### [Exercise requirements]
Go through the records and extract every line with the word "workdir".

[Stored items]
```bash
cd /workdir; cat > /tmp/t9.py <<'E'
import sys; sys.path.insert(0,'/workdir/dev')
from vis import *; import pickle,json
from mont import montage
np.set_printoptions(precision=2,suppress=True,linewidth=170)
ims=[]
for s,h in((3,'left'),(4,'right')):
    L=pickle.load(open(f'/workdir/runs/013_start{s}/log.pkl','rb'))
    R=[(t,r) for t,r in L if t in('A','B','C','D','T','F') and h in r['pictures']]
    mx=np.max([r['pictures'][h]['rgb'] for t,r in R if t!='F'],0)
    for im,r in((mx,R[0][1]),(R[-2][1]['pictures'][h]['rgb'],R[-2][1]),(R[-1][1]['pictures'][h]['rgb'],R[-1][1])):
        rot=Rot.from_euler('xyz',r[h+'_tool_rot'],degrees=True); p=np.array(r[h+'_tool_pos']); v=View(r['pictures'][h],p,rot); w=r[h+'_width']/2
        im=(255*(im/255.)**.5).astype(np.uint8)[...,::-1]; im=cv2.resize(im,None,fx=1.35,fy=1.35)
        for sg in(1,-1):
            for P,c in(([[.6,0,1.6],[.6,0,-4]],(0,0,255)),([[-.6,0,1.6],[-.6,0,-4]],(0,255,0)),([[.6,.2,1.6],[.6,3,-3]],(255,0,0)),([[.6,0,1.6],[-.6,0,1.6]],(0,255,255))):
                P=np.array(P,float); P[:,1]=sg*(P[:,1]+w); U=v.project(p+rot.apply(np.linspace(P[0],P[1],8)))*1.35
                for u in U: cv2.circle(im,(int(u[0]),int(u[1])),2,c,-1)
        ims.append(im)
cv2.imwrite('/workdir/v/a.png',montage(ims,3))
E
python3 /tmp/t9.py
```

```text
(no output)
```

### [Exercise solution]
cd /workdir; cat > /tmp/t9.py <<'E'
import sys; sys.path.insert(0,'/workdir/dev')
    L=pickle.load(open(f'/workdir/runs/013_start{s}/log.pkl','rb'))
cv2.imwrite('/workdir/v/a.png',montage(ims,3))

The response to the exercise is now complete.